Помимо знахарства, Хельтруда, как большинство жителей деревни, с утра и до заката трудилась в полях, отрабатывая повинность местному феодалу. Под вечер, когда солнце терялось в дымке дальнего леса, она возвращалась – покрасневшая, растрёпанная, с обветренным лицом. Разливала в плошки жидкую похлёбку из воды с кусочками капусты, сдабривая её вчерашней кашей. А потом садилась у слюдяного окошка и бралась за рукоделие – шила и латала одежду, пряла грубую шерсть, чинила башмаки. И каждый раз, когда Герхард видел её за работой, его мысленный взор рисовал странную картину – простоволосая женщина, неуловимо похожая на Хельтруду чертами лица, сидит у костра, теребя в пальцах трут. На плечах женщины – чёрная шкура, а весёлый огонь выдёргивает из мрака разбросанные по земле кости и остывшие угли…

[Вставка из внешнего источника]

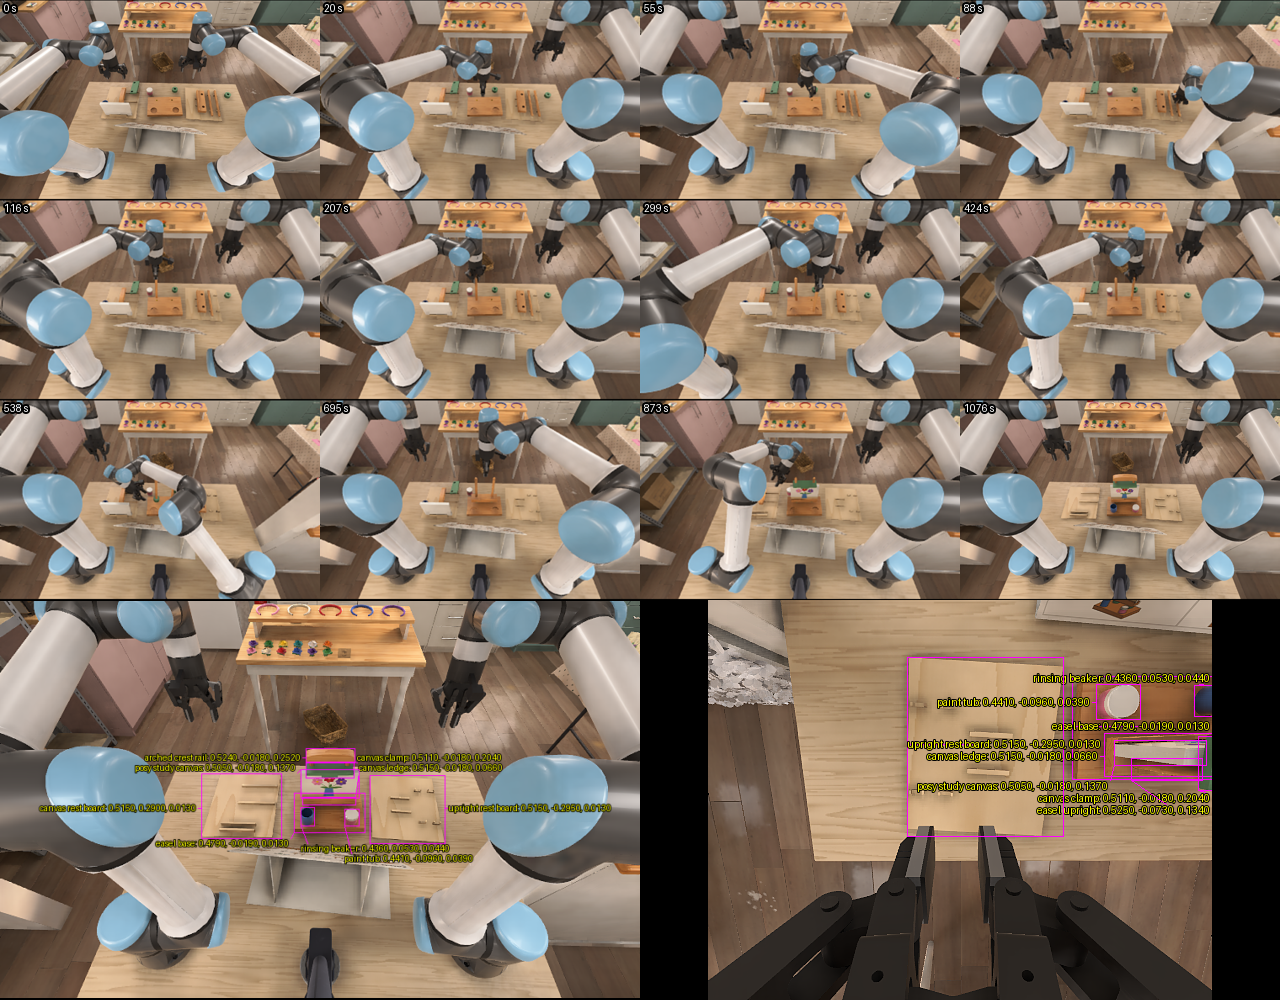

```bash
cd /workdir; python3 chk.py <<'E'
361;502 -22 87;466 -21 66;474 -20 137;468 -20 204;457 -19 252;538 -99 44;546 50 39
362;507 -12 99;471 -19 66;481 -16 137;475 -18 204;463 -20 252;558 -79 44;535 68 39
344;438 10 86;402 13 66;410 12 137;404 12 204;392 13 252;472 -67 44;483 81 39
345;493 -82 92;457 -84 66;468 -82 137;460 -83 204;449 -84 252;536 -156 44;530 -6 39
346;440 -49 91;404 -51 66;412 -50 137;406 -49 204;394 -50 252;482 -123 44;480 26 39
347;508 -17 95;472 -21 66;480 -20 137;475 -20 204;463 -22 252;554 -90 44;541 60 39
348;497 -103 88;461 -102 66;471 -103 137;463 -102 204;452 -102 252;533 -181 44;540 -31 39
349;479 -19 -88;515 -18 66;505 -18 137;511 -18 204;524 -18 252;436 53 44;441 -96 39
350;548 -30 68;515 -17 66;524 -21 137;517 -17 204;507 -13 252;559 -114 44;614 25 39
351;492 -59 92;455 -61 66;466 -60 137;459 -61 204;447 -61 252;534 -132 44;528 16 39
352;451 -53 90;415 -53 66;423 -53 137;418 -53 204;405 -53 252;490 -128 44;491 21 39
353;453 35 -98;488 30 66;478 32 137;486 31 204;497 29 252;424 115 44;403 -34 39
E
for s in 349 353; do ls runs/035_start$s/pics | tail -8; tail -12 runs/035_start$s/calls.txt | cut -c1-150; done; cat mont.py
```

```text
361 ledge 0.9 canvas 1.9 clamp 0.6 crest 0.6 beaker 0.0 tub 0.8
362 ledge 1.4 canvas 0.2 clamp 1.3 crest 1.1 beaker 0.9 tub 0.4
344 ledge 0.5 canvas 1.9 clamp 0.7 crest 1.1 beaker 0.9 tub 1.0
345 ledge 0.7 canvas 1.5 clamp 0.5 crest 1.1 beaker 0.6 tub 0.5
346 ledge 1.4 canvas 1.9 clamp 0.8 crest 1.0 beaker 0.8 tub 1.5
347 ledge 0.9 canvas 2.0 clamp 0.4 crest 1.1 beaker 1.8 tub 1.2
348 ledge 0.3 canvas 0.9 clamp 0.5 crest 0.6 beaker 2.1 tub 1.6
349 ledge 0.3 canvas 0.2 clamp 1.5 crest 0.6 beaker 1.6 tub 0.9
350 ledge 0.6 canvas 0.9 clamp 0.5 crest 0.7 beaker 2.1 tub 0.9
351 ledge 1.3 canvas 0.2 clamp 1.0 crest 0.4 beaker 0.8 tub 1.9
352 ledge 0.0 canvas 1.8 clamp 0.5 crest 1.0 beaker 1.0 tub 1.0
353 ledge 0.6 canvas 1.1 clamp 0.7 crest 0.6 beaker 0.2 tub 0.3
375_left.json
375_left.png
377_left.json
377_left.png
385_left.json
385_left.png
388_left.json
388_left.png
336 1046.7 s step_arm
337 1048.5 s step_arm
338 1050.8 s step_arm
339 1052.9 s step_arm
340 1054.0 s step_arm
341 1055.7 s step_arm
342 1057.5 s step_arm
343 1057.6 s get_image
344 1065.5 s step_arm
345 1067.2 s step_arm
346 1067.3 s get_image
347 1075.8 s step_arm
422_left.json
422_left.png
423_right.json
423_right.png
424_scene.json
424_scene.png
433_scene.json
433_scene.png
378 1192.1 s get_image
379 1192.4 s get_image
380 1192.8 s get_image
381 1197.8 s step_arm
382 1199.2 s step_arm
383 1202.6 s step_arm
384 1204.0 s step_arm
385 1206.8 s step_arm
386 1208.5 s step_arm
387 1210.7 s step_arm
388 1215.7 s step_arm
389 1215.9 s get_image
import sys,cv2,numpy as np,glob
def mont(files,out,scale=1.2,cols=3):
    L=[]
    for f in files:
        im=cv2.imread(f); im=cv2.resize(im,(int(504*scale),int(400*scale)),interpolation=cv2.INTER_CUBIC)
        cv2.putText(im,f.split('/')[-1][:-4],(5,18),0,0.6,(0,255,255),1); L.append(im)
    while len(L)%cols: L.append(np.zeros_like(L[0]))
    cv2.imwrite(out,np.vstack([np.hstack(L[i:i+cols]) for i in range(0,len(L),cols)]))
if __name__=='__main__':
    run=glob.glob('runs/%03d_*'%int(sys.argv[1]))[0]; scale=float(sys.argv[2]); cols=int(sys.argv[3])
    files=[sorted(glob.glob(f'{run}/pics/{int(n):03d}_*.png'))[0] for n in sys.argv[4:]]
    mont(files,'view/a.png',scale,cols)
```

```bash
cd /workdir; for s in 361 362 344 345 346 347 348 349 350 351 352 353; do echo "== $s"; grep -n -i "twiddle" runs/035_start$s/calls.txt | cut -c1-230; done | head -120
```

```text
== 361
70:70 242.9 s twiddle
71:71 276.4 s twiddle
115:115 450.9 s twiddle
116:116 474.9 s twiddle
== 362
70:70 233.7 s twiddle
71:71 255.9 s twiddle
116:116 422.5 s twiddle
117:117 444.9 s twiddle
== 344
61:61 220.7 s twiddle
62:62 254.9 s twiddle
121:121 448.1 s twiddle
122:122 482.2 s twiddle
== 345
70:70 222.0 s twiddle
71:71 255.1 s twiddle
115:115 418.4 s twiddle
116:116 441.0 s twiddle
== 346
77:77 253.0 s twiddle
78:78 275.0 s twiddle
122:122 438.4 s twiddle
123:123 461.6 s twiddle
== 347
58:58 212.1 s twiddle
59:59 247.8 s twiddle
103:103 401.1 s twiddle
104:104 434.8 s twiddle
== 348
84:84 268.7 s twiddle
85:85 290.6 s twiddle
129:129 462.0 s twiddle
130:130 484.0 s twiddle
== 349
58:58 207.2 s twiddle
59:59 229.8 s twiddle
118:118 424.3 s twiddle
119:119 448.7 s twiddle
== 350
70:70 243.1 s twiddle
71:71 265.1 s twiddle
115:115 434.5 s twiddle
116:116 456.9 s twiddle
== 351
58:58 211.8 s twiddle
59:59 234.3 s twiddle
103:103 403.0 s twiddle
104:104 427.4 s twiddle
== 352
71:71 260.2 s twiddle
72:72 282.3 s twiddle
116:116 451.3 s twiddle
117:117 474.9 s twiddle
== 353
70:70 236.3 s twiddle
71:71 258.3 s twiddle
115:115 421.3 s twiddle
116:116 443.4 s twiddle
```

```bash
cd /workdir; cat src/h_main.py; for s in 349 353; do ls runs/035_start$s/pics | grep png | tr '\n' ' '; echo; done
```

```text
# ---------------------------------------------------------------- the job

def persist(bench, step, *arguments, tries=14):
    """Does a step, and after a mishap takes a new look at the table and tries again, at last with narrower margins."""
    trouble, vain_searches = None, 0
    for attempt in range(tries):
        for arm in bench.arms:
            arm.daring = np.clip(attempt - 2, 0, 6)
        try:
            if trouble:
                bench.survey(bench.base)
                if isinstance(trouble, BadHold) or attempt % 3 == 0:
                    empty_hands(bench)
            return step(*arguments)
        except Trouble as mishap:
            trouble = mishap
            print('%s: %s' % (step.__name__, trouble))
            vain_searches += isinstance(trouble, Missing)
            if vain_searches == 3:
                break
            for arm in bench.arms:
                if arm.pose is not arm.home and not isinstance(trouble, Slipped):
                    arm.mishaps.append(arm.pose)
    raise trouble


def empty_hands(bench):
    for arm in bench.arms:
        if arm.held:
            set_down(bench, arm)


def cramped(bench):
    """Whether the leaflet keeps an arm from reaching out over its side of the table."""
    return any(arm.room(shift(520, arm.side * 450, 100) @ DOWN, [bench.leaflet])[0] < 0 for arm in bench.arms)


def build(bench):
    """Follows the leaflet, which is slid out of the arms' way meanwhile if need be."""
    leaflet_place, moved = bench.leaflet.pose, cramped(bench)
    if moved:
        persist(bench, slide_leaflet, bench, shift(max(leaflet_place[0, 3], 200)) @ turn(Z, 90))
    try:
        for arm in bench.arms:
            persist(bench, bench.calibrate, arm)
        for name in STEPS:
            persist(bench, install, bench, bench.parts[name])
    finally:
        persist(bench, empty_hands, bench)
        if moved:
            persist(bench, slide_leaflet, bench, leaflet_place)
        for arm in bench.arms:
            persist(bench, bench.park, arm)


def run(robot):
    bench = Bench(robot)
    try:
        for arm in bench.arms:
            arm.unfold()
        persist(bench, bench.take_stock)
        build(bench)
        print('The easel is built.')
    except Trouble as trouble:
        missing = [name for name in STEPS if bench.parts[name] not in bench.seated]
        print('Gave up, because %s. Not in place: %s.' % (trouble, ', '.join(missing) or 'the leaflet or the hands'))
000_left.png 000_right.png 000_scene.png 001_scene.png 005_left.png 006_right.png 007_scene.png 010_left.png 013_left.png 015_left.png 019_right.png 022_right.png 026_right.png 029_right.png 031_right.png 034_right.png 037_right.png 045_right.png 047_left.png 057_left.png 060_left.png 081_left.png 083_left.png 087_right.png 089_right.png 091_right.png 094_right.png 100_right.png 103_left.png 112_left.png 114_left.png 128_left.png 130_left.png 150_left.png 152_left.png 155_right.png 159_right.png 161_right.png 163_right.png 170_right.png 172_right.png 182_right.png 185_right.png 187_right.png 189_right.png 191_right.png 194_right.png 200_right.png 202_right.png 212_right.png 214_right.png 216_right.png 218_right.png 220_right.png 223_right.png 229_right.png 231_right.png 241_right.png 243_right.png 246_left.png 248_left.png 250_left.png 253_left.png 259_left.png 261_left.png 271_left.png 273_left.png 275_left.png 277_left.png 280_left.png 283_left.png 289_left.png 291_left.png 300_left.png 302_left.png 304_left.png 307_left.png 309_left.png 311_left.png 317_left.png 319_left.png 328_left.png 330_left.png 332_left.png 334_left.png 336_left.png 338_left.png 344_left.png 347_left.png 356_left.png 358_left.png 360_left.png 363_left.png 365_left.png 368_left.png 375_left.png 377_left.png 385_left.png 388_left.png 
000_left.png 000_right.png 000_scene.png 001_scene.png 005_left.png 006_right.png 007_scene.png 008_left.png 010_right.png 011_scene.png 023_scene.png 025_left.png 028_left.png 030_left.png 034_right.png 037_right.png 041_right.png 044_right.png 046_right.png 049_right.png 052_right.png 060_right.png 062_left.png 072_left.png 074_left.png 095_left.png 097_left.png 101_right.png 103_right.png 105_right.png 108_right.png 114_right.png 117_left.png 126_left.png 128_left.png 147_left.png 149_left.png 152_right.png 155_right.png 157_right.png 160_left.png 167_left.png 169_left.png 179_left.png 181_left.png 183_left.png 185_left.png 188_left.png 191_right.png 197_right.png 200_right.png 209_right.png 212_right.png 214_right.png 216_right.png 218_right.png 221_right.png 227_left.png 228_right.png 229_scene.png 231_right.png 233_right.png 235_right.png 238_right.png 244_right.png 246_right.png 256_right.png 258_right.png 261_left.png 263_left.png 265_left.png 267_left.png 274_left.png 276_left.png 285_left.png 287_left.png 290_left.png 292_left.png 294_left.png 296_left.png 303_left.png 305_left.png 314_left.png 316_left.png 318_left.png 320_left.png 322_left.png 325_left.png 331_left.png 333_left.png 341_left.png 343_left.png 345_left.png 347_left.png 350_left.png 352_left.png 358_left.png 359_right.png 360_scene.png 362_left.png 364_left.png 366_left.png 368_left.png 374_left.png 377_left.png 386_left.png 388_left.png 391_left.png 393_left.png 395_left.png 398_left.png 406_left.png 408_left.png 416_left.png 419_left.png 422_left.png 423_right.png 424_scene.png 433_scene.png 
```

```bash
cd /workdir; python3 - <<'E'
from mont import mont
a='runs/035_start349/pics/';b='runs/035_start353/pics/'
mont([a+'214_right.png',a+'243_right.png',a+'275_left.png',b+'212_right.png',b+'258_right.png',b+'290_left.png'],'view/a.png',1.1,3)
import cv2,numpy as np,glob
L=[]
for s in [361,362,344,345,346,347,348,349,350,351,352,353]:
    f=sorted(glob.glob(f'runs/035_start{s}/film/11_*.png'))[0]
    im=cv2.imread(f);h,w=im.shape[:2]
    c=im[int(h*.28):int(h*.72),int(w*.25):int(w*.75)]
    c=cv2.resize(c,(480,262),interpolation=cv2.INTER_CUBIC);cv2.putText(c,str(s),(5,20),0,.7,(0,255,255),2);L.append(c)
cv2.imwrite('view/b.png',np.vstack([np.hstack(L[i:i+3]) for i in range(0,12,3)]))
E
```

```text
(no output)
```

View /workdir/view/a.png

Раны на спине заживали, но ни молитвы, ни притирания не помогали искалеченной руке. Под белой пергаментно-сухой кожей будто разлился огонь, а недвижные пальцы были немы к касаниям, и все усилия шевельнуть ими не давали проку. И Хельтруда, бережно накрывая ладонь свежими листьями змеиной травы11, без слов подтверждала самые худшие опасения.
О себе знахарка говорила неохотно, но в её глазах Герхард читал неподдельное тепло и заботу – и слова сами рвались наружу. Эти краткие часы разговоров растапливали душу инквизитора, заставляя отступать терзавшие сердце страхи.